Benji thought he had him all figured out, did he? He thought he could predict Patrick’s mood swings and hang on for the ride? Well, good for him. Because Patrick would be the first to admit that even he didn’t have a backstage pass to whatever the fuck was going on with him right now, so fuck Benji very much if he thought he did.

“This is how it’s going to be, huh?” Patrick growled as a jolt of hot pain raced down his spine. He gnashed his teeth and knitted his brows. In all of his bravado, his body cruelly reminded him he had gotten his ass kicked by a guy on a motor scooter.

“I don’t know. You tell me,” Benji said, unimpressed, and he crossed his arms. “You were the one going there.”

“Fine,” Patrick snapped and flung the dishes off the table with a vicious swing of the arm. “Let’s go. Right now. Here.”

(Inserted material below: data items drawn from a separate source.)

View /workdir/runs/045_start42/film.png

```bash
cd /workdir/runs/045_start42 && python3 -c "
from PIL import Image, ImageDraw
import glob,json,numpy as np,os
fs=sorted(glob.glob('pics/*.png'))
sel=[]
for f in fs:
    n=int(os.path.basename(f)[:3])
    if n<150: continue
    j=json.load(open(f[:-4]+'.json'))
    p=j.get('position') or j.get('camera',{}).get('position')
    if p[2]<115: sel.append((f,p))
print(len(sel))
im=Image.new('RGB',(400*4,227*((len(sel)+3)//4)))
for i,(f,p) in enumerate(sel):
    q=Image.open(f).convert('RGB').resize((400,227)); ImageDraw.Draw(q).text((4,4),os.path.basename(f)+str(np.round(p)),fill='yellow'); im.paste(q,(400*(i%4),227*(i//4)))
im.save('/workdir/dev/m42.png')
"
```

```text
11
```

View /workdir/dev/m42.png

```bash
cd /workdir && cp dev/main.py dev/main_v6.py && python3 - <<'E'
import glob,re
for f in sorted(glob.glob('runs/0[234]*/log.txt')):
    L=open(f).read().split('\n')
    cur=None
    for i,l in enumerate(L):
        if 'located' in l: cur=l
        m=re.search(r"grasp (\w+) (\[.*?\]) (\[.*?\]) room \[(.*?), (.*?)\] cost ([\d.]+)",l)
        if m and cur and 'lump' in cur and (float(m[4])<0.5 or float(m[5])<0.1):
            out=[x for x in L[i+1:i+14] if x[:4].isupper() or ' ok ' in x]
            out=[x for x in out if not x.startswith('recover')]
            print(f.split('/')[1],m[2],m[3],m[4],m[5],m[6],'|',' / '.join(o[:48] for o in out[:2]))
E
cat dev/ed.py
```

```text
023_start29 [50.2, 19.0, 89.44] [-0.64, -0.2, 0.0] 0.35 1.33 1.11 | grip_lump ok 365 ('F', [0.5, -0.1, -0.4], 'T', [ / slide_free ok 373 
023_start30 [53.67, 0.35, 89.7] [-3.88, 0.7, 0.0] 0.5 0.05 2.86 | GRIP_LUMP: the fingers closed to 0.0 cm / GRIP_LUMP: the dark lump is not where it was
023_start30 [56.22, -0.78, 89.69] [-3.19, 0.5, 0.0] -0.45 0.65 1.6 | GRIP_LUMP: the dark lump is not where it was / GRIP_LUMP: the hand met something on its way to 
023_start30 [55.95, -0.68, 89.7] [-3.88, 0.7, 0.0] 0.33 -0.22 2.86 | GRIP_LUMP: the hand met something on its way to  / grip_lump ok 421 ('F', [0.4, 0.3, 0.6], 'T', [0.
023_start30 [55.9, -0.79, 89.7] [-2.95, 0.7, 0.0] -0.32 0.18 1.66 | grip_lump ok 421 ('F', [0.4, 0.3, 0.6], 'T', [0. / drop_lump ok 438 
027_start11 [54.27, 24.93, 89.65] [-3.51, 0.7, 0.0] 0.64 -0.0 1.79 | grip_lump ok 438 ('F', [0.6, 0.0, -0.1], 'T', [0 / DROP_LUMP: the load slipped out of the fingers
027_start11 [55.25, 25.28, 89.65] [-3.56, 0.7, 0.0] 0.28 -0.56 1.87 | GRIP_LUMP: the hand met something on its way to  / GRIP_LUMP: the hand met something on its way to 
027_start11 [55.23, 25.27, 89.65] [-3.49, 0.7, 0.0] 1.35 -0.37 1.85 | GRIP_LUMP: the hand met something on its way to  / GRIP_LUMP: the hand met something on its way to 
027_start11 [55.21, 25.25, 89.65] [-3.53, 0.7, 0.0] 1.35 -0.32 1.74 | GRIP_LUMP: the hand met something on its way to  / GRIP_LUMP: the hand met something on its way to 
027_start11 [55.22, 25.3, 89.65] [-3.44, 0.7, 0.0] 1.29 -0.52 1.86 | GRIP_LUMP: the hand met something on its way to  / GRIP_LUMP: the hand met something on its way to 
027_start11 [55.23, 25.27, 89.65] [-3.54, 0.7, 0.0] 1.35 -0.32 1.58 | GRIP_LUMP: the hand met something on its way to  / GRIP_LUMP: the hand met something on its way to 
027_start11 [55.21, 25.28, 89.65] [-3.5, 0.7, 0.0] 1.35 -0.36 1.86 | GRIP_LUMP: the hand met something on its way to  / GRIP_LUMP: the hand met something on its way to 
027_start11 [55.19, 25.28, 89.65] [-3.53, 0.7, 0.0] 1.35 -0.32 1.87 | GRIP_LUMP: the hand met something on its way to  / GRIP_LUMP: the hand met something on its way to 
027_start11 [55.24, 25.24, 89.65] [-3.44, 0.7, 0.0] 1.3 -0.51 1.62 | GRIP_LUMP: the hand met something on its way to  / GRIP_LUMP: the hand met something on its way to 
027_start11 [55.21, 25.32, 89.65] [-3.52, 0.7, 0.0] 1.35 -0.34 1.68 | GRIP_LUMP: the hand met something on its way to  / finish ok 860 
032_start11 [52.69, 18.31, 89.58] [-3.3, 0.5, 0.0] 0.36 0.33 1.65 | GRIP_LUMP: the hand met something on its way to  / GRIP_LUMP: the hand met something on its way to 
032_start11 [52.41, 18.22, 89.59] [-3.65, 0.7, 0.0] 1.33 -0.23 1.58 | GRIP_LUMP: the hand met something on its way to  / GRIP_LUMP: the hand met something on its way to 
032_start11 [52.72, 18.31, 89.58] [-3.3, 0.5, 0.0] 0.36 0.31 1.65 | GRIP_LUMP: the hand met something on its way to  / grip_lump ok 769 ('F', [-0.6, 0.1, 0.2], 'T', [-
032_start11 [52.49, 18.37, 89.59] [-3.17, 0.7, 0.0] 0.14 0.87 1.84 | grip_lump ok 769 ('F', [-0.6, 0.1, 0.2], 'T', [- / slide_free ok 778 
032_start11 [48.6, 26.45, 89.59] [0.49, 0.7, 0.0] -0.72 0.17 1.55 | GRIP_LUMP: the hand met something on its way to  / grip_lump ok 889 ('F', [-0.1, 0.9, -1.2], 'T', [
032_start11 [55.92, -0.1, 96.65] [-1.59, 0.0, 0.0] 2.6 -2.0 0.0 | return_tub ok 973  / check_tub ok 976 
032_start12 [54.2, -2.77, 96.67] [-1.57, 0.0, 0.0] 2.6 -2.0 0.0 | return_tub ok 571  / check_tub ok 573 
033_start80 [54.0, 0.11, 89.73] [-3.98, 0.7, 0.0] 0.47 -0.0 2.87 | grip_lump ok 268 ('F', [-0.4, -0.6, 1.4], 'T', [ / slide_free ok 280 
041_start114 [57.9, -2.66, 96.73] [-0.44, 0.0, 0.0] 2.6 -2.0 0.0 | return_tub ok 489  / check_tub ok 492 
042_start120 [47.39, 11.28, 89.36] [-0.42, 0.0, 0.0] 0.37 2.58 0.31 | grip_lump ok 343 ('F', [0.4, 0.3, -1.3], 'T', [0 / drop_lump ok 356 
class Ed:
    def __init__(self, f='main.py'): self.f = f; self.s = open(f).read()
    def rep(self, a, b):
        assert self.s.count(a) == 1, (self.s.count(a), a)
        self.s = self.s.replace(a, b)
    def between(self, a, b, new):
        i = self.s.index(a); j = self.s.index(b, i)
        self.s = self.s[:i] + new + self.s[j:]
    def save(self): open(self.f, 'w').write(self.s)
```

Benji maintained his unimpressed expression. “Mmm-hmm.”

“Oh come
on
.” Patrick said, reaching for the waistband of his jeans. “Just two dudes fucking like jackrabbits in the middle of a CASA showroom. Takes fucking in public to a whole new level.”

Benji frowned. “Fucking? Is that what you think this is?”

Patrick had his fingers at the button and fly of his jeans but hesitated. “That’s exactly what this is.”

“This?” Benji gestured between the two of them. “
This
? I’m stuck here for….” He fell silent and then shrugged. “All eternity or whatever, and you think this is a momentary thing?”

“Work with me, cupcake.”

“Benji. My name is Benji.” He glared at Patrick. “And I’m not going to be just another notch in your MILAN bed.”

Patrick retreated to the kitchen counter and leaned back against the fake sink. Curling his fingers under the lip of the counter, Patrick clawed his fingernails into the particleboard. He couldn’t win anymore. And he had never been the most gracious of losers.

Benji appeared in front of him, his energy radiating off his smaller form into Patrick’s tense frame.

Patrick couldn’t look at him. But it was no use when he felt Benji’s warm fingers across his cheek. He swallowed, and Benji leaned closer. Benji had him powerless. All of his aggression, his taunts, his jabs, anything to push Benji away, were for nothing.

Benji pressed against him, his head to Patrick’s chest.

They stood in silence. Patrick maintained his grip on the counter.

Benji pulled away and every part of Patrick screamed for him to come back. But when he did return, Benji tilted his chin up and placed the softest of kisses on Patrick’s mouth.